# Show that a ring is isomorphic finite direct product of matrix rings over a field

Let $$F$$ be an algebraically closed field and let $$R$$ be a finite-dimensional $$F$$-algebra and suppose that $$R$$ has no nonzero nil ideals. Show that $$R$$ is isomorphic to a finite direct product of matrix rings over $$F$$.

I think it might be useful to use the Artin-Wedderburn theorem. I know that if $$R$$ is a finite-dimensional $$F$$-algebra then $$R$$ is an artinian ring, but I'm not sure how to prove this.

However, if I can prove that claim, by the Artin-Wedderburn theorem, $$R$$ is isomorphic to a direct product of matrix rings over division rings, but these division rings might not be $$F$$, so I was wondering how I could fix this?

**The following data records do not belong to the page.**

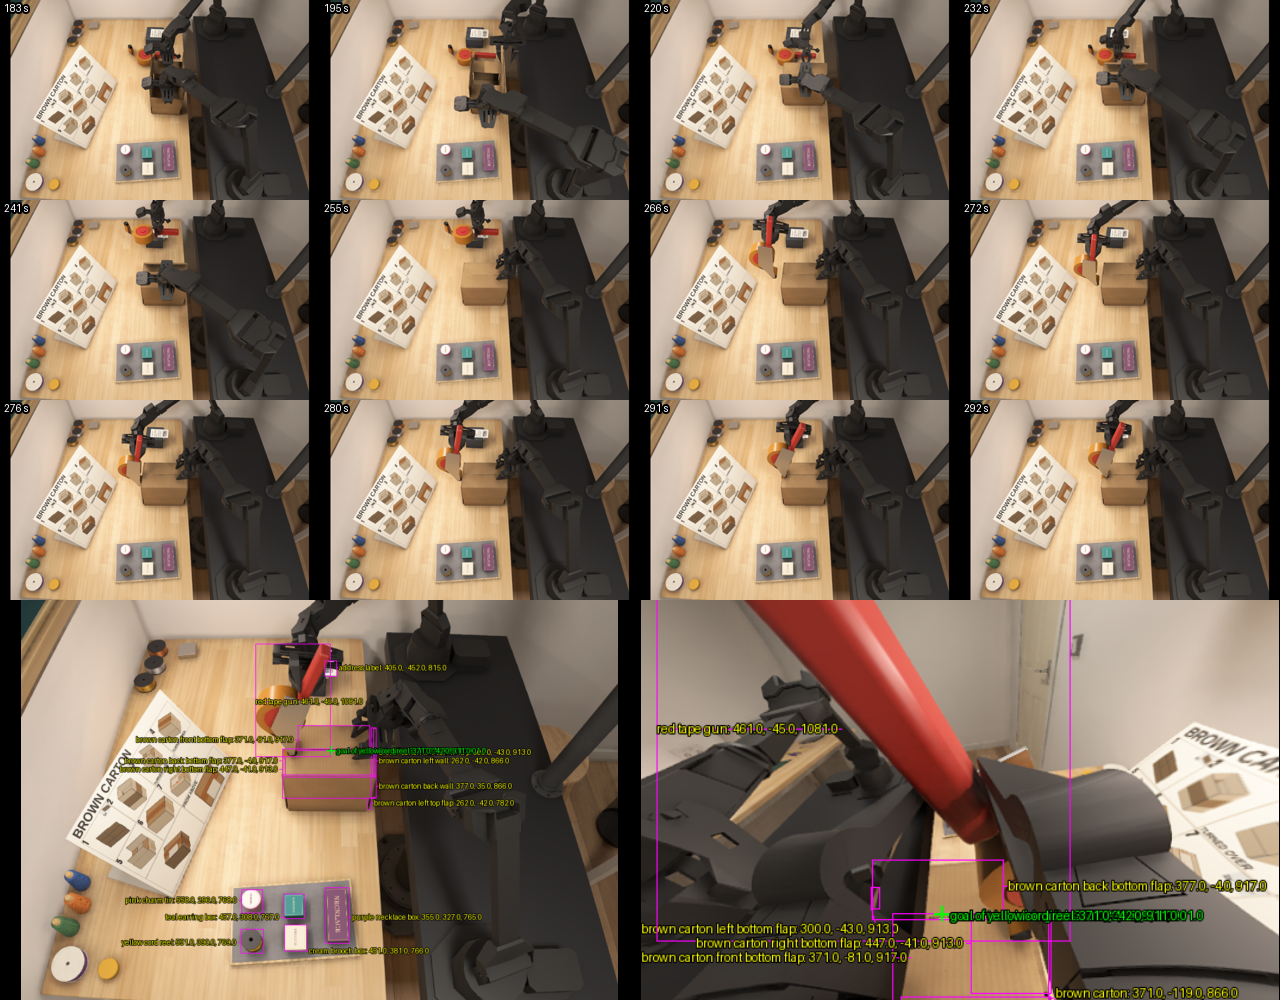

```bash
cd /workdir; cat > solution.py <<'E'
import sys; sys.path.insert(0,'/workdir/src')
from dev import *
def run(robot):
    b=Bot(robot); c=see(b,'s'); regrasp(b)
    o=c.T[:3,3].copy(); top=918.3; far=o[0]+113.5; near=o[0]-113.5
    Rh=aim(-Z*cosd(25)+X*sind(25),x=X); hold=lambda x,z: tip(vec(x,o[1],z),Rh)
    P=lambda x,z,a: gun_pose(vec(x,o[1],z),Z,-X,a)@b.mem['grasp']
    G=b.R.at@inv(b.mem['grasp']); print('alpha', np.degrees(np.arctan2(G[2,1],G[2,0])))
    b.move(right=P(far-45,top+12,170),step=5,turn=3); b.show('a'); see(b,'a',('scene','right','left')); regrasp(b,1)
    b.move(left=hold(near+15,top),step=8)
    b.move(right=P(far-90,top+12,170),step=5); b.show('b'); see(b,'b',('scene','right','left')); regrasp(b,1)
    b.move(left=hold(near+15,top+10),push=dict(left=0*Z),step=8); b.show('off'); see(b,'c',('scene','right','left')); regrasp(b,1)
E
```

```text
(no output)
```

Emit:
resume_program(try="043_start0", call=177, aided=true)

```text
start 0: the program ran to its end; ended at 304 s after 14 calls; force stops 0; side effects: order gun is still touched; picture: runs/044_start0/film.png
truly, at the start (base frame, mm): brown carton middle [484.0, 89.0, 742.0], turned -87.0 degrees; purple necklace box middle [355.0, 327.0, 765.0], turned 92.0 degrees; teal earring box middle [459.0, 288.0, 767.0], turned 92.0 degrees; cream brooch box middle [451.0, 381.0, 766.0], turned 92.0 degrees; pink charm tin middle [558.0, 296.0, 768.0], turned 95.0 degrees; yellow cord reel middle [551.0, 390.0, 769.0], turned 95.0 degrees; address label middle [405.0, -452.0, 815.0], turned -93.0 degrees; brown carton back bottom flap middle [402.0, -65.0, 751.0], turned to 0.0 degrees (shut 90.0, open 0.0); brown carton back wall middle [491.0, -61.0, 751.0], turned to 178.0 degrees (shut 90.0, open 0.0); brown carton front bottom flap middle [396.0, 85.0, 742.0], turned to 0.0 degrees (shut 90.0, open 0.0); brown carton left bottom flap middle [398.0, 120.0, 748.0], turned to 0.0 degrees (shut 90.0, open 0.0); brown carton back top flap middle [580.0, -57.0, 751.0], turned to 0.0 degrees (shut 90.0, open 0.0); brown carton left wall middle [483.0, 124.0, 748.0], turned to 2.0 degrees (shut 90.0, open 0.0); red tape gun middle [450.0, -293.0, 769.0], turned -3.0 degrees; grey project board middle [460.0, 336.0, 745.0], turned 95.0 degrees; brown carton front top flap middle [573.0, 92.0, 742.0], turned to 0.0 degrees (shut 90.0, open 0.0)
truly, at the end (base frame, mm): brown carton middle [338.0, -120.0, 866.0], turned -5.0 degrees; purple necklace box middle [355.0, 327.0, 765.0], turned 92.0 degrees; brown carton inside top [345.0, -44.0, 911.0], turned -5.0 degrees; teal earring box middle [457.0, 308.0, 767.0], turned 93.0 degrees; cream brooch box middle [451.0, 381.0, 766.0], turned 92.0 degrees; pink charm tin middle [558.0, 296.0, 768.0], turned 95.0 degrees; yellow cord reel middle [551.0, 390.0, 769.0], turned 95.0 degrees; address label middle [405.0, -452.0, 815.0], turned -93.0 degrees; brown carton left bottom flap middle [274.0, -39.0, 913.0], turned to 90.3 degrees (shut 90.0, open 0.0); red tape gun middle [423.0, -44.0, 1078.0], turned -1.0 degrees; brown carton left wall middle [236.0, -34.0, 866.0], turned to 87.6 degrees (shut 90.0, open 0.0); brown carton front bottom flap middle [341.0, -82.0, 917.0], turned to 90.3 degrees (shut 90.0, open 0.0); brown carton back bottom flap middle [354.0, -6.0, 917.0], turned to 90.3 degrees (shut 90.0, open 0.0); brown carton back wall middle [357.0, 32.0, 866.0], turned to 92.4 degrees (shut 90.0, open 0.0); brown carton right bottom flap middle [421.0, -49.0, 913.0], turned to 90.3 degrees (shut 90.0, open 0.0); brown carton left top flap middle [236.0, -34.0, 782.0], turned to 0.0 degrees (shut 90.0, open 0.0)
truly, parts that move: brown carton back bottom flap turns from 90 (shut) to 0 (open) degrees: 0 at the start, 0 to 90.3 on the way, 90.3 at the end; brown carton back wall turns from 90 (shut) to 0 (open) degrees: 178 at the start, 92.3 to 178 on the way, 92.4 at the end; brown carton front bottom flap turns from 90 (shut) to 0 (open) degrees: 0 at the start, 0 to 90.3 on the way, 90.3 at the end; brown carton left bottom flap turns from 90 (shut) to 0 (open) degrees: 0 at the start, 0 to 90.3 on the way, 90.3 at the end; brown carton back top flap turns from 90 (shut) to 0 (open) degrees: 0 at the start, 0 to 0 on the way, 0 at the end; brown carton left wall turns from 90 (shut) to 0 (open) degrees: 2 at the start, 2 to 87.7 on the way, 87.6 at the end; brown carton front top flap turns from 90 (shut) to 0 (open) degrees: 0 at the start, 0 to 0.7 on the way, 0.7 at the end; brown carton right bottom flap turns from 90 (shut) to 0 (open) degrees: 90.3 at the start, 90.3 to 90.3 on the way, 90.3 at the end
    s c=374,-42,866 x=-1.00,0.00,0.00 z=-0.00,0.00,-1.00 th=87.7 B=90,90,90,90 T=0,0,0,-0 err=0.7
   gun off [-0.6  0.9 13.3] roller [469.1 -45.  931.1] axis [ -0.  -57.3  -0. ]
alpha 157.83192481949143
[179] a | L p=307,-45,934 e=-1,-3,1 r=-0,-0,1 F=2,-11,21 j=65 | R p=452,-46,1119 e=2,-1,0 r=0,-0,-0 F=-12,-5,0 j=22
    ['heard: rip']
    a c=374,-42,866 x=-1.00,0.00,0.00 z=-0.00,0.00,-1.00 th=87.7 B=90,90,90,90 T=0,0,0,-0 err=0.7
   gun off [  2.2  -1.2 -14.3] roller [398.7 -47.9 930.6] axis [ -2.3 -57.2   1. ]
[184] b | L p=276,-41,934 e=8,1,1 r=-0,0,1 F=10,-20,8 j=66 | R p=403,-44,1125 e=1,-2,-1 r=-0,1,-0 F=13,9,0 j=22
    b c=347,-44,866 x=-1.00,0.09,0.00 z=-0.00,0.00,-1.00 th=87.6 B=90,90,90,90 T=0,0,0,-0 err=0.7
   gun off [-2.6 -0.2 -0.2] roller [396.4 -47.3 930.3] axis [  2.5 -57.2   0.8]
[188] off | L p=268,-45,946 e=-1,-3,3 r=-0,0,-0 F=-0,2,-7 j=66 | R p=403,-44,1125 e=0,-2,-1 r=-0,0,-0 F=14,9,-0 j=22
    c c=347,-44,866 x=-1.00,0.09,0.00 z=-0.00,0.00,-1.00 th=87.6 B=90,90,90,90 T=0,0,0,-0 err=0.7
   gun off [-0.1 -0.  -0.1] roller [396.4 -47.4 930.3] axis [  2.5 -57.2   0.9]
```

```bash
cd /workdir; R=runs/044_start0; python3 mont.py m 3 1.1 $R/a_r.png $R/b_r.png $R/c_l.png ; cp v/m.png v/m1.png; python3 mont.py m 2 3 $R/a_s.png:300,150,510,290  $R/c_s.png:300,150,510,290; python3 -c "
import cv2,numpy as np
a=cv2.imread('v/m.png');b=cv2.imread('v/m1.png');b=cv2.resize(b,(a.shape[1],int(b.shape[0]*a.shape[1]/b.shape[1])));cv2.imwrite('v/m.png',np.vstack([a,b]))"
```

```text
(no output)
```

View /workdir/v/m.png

For your first question, a right ideal is also an $$F$$ subspace. A proper containment of subspaces must experience a drop of at least one dimension. This cannot continue indefinitely.
For your second question, you should probably double check your version of the A-W theorem. Usually for algebras it’s stated as a product of matrix rings “…over division rings that are finite dimensional extensions of $$F$$”. It’s not hard to show an algebraically closed field cannot have (proper) extensions like that.